The gay stigma is a wrestler’s biggest vulnerability. However, in restricting the event to only allow gay athletes, the Gay Games has completely filled that gaping hole, because an openly gay wrestler is fundamentally immune to insult.

Heckler: “Oh, so you like wearing spandex and rolling around with other guys?”

Gay Wrestler: “Uh, yeah…I do. You got a fuckin’ problem with that?”

Lying Makes You a Good Person

Do you ever get the feeling that our parents lied to us our entire childhood? For our own good, of course. Children are some of the most selfish, stubborn, people on the planet, but luckily they’re also some of the dumbest. Their minds are easily manipulated, which is good because manipulation seems to be the only way to sculpt them into decent humans.

First, there are the lies they tell us so we behave, which normally center around omniscient fictional characters that reward us for being good. Those are the most fun, the only downside being that discovering the truth viciously sucks all of the magic and wonder from our tiny souls. Then, there are the lies they tell us because we ask awkward questions and they don’t have four hours to spare:  “Go back to bed. Mommy and Daddy were just wrestling.” Finally, there are the lies they tell us simply because we irritate them, and beatings are no longer socially acceptable. Those are all completely understandable. However, there’s one lie they tell that still bothers me to this day, mainly because I’m not convinced it’s in our best interest:  “Study hard, get into a good college, get a good job, and you’ll be happy.
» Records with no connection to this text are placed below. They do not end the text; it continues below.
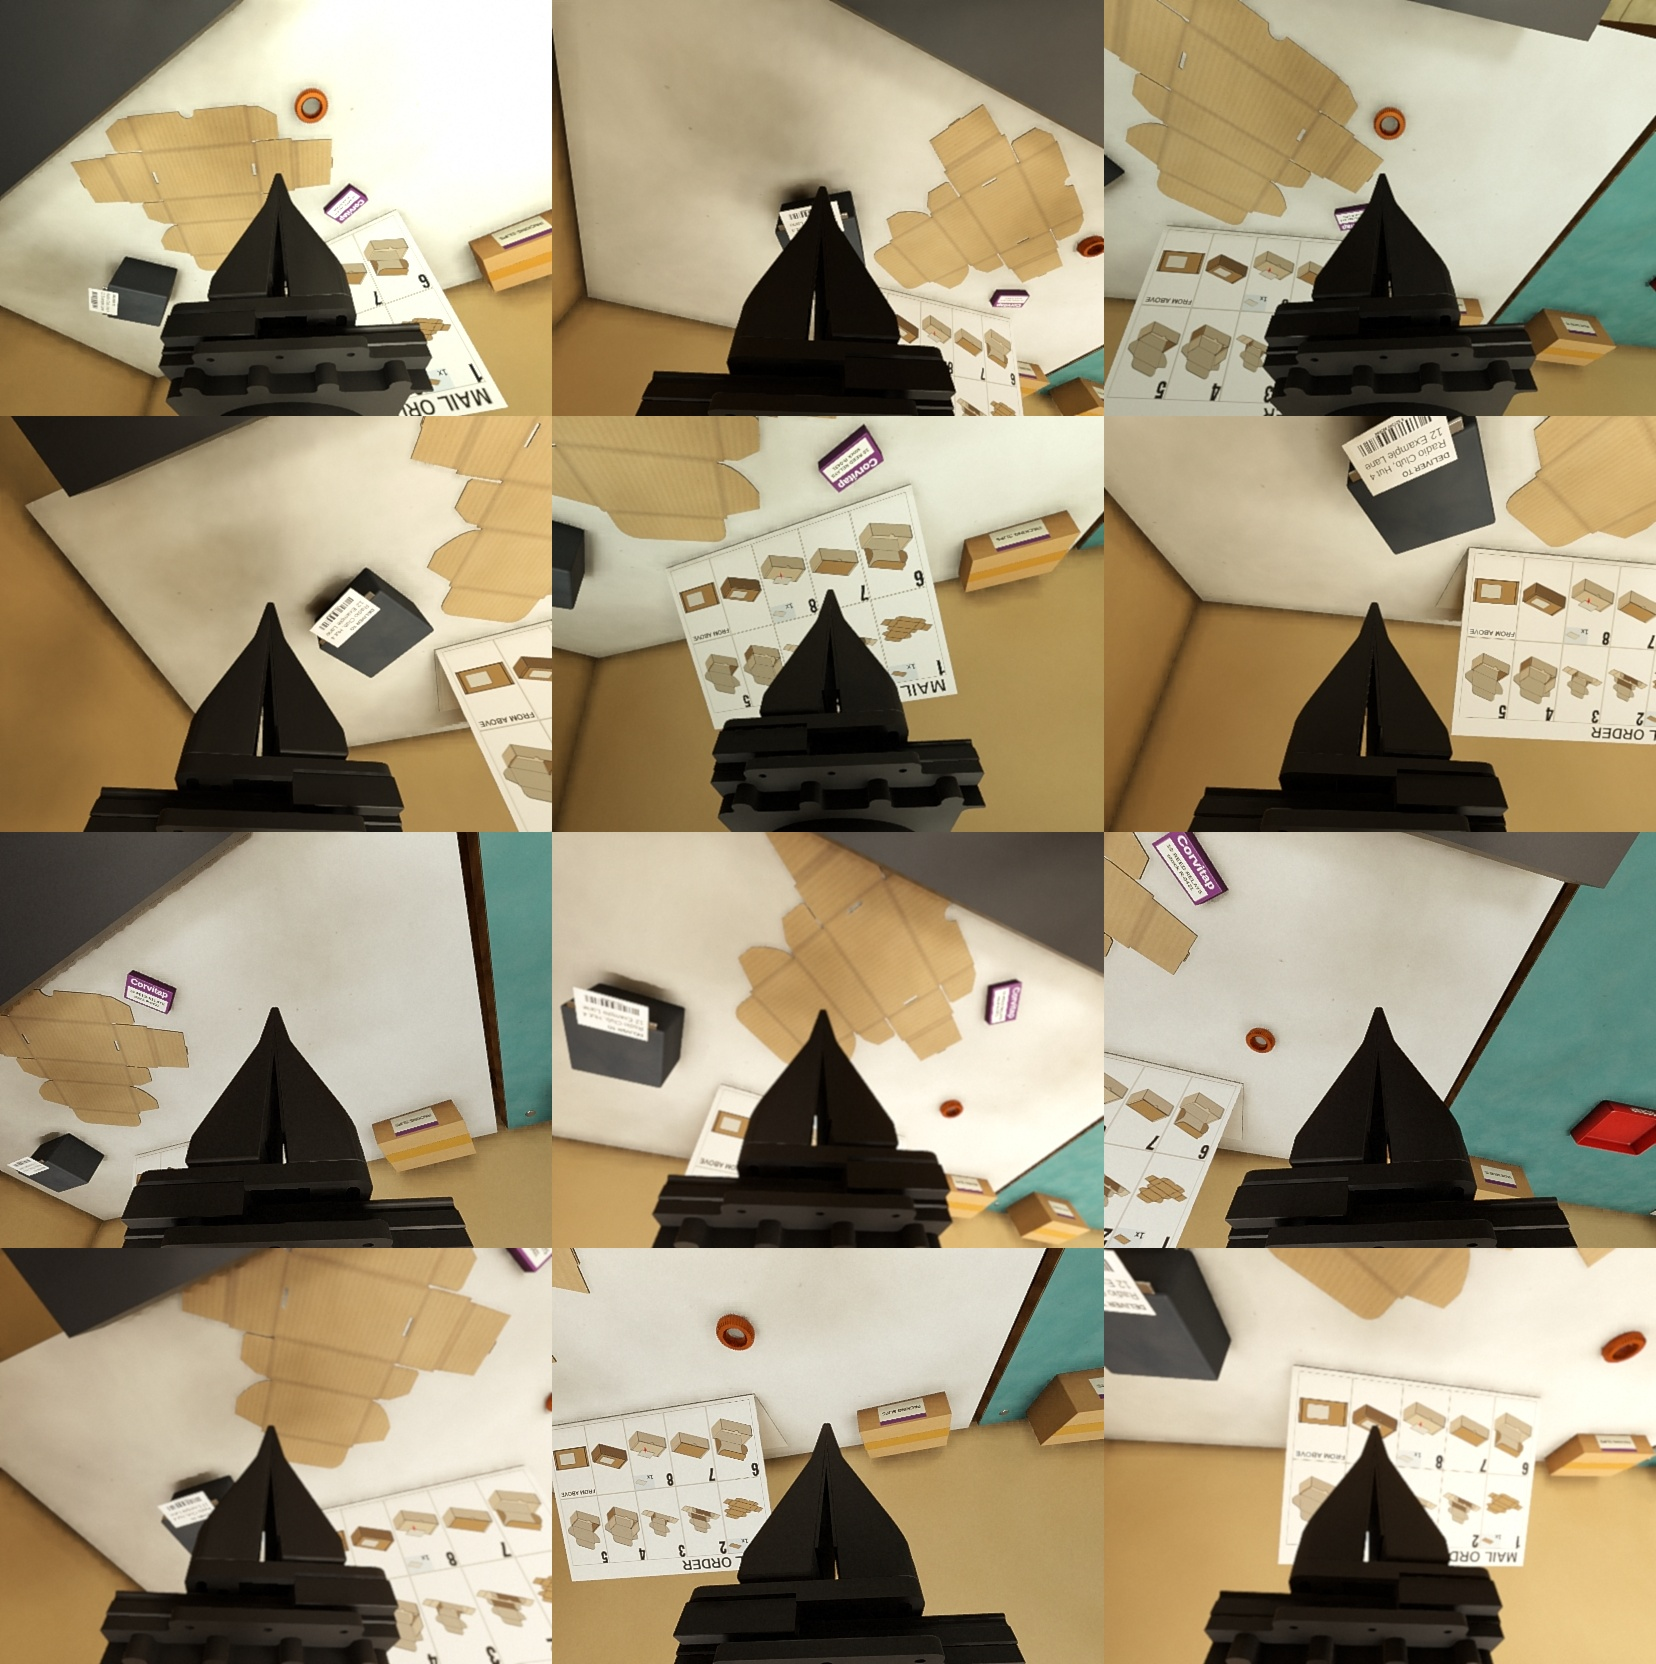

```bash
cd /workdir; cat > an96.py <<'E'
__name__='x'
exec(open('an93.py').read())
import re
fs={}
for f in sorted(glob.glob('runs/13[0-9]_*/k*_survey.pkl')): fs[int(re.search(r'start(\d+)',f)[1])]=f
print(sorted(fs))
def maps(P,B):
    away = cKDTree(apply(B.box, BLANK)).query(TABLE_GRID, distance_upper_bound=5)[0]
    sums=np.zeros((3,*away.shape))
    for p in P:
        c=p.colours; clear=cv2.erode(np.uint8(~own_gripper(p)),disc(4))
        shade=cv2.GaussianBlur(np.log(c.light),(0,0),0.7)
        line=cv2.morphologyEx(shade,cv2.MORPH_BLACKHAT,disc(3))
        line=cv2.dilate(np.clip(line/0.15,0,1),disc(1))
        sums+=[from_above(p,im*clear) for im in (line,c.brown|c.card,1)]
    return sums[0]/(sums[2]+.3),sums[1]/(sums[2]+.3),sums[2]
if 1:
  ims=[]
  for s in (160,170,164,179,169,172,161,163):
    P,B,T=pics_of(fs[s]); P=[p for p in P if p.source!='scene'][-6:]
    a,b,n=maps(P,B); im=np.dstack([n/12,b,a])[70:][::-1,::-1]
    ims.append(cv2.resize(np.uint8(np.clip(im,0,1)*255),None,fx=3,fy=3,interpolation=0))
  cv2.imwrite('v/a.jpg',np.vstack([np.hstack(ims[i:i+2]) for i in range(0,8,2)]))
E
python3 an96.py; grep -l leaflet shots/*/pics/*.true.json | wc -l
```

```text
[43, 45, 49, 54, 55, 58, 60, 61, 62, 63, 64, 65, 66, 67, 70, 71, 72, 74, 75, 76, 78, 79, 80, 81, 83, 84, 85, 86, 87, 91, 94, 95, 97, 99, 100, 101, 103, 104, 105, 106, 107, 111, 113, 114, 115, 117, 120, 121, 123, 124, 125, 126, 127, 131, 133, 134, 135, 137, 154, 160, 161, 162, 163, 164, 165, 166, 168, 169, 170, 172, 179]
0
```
I guess it’s not so much lying to us as it is misleading us by a conscious exclusion of information. They say that hard work now will pay off later, which is true, but they leave out the part where the hard work doesn’t stop. We bust our asses to get those elusive college degrees that we’re told will make life so much easier, and when we finally get them, they’re like “Congratulations! You did it! But now you’re 30 grand in debt, so you should probably just do that forever.” It would be like training months for a marathon, and when you finally get across the finish line someone hands you piece of paper and says, “Good job. Now keep going for the next five decades.”

Too many of us are choosing our career paths based on what will provide us with the financial stability to travel, or start a family, or support our drug habits…you know, things that are actually fulfilling, not spending a third of our lives at a job we hate, taking orders from a boss we want to junk punch (or tit slap…I’m all for equal opportunity), and coming home to the mindless menagerie of crap that passes for entertainment these days.

Our parents have to know that we’ll figure their con out eventually, but by that time we’re already chest deep in an education that we may or may not want, and it’s easier to just commit than to start over. At that point in life, following your dreams is no more realistic than a fat man in a red suit, who constantly monitors children, and isn’t a pedophile. Nobody follows their heart anymore. Luckily, I figured it out my freshman year of college. That’s why I never pursued business, finance, or law; I couldn’t stand the idea of wearing a tie for the rest of my life…

Okay, that last bit was a lie. I didn’t have a direction in college simply because I was an apathetic piece of shit who never developed an appreciation for finance because my parents saw to it that I never wanted for anything. I got high for most of my college career. I came up with all of that other bullshit last week. Sounds good though, right?